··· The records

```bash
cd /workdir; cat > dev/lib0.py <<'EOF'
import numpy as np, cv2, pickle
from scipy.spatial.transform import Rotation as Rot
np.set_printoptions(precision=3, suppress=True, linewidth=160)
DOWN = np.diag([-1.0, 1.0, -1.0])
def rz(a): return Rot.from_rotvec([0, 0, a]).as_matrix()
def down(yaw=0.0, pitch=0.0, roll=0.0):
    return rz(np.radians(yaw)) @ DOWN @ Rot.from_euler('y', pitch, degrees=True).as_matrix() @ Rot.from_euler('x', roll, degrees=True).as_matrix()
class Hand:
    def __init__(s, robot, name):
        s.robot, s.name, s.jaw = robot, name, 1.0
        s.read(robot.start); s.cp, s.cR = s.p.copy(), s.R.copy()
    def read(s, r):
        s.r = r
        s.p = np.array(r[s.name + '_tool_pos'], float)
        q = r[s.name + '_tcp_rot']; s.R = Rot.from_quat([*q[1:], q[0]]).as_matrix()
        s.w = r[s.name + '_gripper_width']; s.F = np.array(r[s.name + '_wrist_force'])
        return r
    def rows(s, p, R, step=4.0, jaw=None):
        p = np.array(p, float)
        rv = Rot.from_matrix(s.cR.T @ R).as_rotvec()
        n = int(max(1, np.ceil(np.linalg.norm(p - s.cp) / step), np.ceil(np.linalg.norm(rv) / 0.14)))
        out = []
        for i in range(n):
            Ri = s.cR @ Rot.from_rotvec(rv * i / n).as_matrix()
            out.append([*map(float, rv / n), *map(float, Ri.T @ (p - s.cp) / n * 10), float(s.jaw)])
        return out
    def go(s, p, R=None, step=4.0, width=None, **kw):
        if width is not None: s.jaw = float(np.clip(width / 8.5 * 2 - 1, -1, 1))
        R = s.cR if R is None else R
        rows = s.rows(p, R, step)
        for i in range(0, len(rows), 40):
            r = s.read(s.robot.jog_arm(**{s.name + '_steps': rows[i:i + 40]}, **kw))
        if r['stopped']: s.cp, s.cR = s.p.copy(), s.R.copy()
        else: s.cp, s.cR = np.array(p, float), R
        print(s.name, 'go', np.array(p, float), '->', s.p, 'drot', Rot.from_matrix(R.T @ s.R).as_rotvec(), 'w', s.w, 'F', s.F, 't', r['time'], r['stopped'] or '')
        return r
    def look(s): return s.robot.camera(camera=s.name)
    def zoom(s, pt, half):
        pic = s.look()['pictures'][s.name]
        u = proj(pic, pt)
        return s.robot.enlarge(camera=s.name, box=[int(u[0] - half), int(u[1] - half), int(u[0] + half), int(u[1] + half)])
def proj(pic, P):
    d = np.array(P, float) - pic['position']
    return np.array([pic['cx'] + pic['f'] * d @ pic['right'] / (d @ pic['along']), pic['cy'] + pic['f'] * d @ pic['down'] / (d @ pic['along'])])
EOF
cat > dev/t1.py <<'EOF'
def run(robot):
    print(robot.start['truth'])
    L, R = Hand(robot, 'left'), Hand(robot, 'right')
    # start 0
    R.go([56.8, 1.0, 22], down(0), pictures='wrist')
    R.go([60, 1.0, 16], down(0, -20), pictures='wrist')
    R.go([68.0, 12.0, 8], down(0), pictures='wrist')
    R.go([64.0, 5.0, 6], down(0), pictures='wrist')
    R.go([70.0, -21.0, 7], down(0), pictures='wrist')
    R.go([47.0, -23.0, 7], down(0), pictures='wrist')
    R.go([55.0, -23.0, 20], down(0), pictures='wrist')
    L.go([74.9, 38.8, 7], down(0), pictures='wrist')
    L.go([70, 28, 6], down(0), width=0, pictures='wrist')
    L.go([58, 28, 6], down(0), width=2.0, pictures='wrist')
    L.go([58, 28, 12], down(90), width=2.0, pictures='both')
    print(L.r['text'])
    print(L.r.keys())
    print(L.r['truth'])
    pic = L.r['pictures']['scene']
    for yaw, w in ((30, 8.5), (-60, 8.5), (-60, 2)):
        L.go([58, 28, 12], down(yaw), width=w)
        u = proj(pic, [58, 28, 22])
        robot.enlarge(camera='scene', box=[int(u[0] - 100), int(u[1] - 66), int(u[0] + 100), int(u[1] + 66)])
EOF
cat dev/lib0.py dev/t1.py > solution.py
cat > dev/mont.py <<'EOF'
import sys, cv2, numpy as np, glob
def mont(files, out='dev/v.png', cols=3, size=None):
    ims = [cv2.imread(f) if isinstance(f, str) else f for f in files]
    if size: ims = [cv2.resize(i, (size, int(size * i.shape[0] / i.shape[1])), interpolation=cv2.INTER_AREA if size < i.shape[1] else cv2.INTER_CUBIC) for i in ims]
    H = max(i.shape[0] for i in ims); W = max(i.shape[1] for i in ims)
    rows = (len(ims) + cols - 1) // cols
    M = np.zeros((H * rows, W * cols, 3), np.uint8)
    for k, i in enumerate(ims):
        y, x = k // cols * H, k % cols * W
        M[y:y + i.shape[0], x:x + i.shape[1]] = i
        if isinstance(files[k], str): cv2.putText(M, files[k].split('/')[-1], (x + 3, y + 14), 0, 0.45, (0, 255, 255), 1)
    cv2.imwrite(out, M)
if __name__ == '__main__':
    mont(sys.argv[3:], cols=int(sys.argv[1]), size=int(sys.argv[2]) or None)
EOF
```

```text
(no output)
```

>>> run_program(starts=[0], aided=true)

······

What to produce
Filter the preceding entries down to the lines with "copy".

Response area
        s.read(robot.start); s.cp, s.cR = s.p.copy(), s.R.copy()
        if r['stopped']: s.cp, s.cR = s.p.copy(), s.R.copy()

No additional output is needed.